The Trump administration cut the team that measures American student achievement, then canceled a dozen national assessments. The scores that remain show reading, math, and science falling for the third consecutive time. The tests that would have told us more are gone.
In 2025, the Trump administration laid off more than half the workers at the Institute of Education Sciences — the arm of the U.S. Department of Education charged with measuring student achievement and overseeing the data that comes from the tests students take nationwide. Shortly after those cuts, the department canceled approximately a dozen national and state assessments of student progress through 2032. About half of the canceled tests were planned for 12th graders.
What the remaining data shows is not encouraging. The National Assessment of Educational Progress — known as the Nation’s Report Card and mandated by Congress — released results in 2025 showing eighth-graders’ science scores had fallen four points since 2019. Twelfth-graders’ math and reading scores each fell three points over the same period. Reading scores among fourth and eighth graders fell for the third consecutive assessment cycle. The NCES commissioner called the results sobering.
What Was Canceled and Why It Matters
The National Assessment Governing Board eliminated assessments in fourth-grade science, 12th-grade U.S. history, and writing assessments across fourth, eighth, and 12th grades — tests scheduled to be administered over the next seven years. These were not redundant tests. They measured specific subjects and age groups that the remaining NAEP assessments do not cover. Their cancellation means there will be no national baseline data on whether American students can write, understand history, or apply scientific reasoning at the grade levels when those skills are most critical to develop.

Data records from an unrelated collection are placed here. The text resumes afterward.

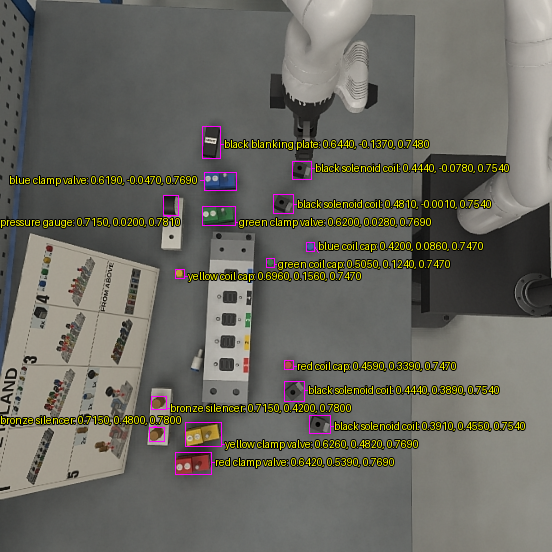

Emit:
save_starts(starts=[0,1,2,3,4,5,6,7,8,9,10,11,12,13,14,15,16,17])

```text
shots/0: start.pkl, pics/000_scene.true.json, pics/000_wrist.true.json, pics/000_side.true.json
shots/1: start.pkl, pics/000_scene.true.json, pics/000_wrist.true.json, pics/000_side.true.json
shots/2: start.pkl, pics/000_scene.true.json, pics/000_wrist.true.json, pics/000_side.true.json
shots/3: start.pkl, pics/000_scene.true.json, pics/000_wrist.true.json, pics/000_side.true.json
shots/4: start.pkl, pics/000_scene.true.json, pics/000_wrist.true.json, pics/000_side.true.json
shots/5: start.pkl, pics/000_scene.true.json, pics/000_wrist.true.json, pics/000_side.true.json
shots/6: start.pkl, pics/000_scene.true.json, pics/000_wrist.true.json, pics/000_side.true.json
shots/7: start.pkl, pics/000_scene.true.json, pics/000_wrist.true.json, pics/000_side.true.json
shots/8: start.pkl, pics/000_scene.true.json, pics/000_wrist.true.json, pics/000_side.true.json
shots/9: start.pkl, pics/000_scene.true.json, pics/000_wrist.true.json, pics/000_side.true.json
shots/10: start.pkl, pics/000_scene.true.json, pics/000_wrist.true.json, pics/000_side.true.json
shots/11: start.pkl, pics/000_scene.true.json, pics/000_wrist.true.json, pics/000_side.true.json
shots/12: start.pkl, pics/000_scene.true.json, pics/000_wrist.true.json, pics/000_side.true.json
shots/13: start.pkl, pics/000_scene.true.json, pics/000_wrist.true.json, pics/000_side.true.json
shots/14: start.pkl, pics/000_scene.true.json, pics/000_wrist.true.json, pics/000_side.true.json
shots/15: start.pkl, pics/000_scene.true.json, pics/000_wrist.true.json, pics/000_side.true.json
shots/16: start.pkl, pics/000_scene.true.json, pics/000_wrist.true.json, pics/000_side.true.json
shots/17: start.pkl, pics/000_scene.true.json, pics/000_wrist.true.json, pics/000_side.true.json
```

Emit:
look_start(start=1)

The administration also slashed billions of dollars from the National Institutes of Health and the National Science Foundation, canceling more than 400 STEM research grants. An analysis by ProPublica found that many of the canceled grants had nothing to do with the DEI themes cited as justification. A grant studying biodiversity of plants was flagged apparently because it included the word diversity. A grant training teachers to help students research urban heat islands in their communities was canceled in April 2025.
The Chronic Absenteeism Crisis Nobody Is Talking About
Separate from the federal data collapse, RAND Corporation research from the 2024-25 school year found that 30 percent or more of students in urban school districts missed 10 percent or more of school days — the threshold for chronic absenteeism. Urban districts were five to six times more likely to have these levels of absenteeism than rural and suburban districts. The finding means that in cities like Las Vegas, roughly one in three students is missing so much school that academic recovery becomes statistically unlikely without direct intervention.
The same RAND research found that about half of middle and high school students reported losing interest during math lessons about half the time or more. Students most likely to disengage said they wanted fewer online activities and more real-world applications. Teachers reported feeling unprepared to teach the growing share of students who are English language learners — now approximately 10 percent of all public school students nationally, and higher in states like Nevada.
The Data We No Longer Have
The practical consequence of eliminating the IES workforce and canceling assessments is that the United States is now in the process of making itself blind to what is happening to its children educationally. The scores that exist show a system in decline across reading, math, and science. The tools that would have told us whether that decline is accelerating, stabilizing, or affecting some students more than others — those tools are being dismantled at the same time the scores are falling.
Ted Mitchell, president of the American Council on Education, described 2025 in higher education as defined by chaos and fear. Institutions not yet singled out for cuts fear they will be next. Doctoral programs in the humanities and social sciences at schools including Brown University were canceled for the 2026-27 academic year as a direct result of funding cuts.
NAEP tests were first administered in 1969. For more than 50 years they provided a consistent, nonpartisan baseline for understanding what American students know and can do. That baseline is now being eroded by the same administration overseeing the schools the tests are supposed to measure. The scores are falling. The measuring instruments are being taken away. And the people who would have reported what comes next no longer have jobs.